All pictures by Lenape Spiritual Yogi Awakened.

Self-Care on Vacation

Hello, Yogi Friend!

I have been amongst many strangers in the last few days on vacation in Phoenix. I am so very humbled by my experience and found my peace in a bustling city full of unknowns. My intention was to experience all I can muster each day and make sure I am taking time to tend to my needs as well.

I’m just following the sun’s rhythms.

I have been experimenting with my self-care routine for over a year now. I know what works best for my morning and night routine to keep me going and going and going. I just have a few requirements (even while on vacation), they are 7 hours of sleep and meditation, Abhyanga (self-massage), movement, hydration, and eating with intention. I was on vacation and stayed up late on a few nights and had to get used to a different time zone. I still made sure I got in my 7 hours of rest. I had my maps on my phone and I walked everywhere! I even did 22,000 steps in one day which plows my 5,500 step average!
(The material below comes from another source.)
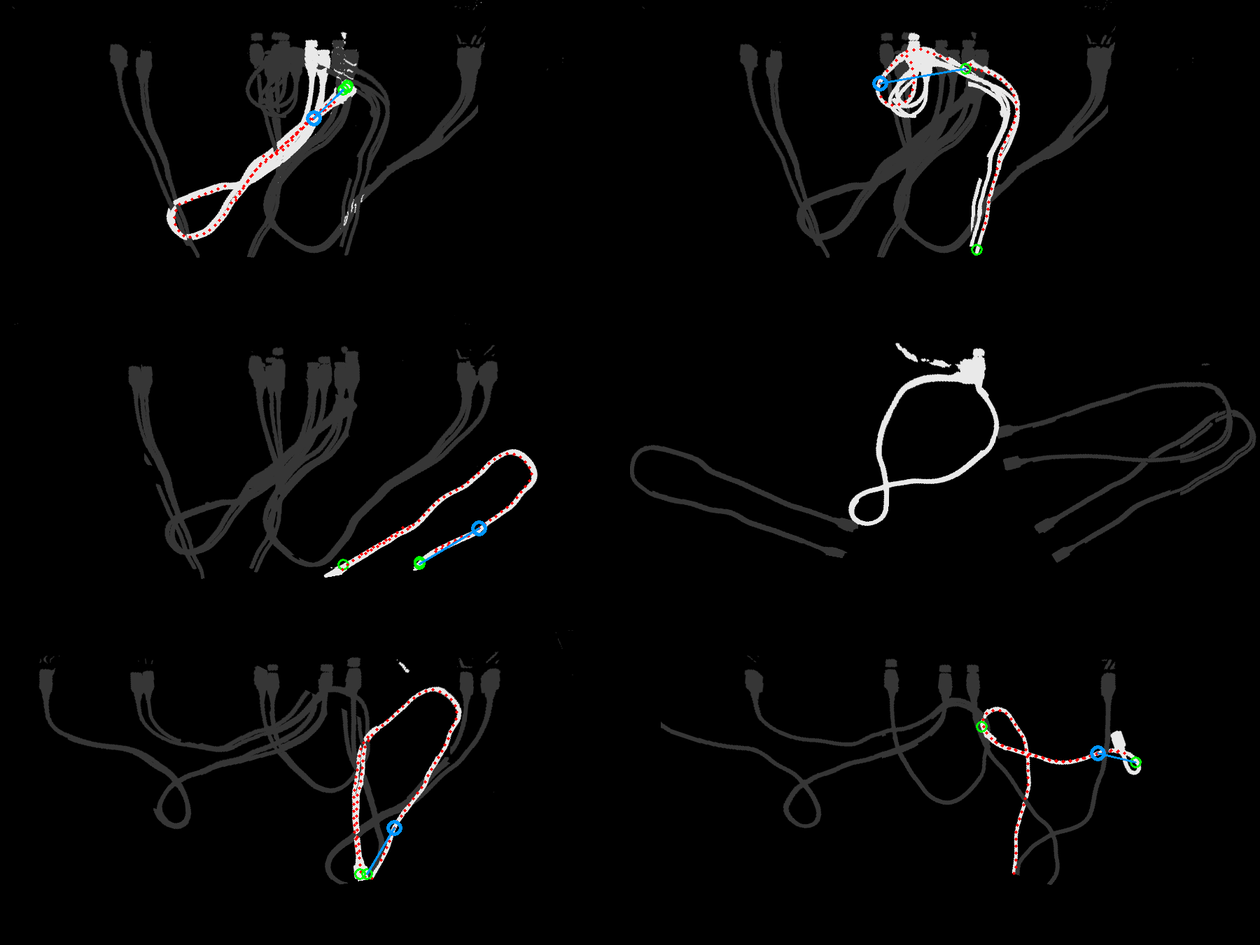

I made sure I tended to my sore legs and the rest of my body with a self-massage every night after my shower. I enjoyed journaling by the pool every morning with my cup of hot herbal tea to help keep me hydrated amongst lots of water daily. I didn’t eat the healthiest foods at every meal, but I did take my time and enjoyed every bite.

Rest and relaxation💖

Sleep and Rest

I used to put my body through the wringer when I was on vacation. I would drink alcohol late into the night most nights and not have a great night’s sleep. I wouldn’t listen to my body for cues of dehydration and being overworked. Have you ever come back from vacation exhausted? I don’t like feeling drained if I can help it. I love to love me. I have the recipe to keep my body in check because I learned to listen to my body.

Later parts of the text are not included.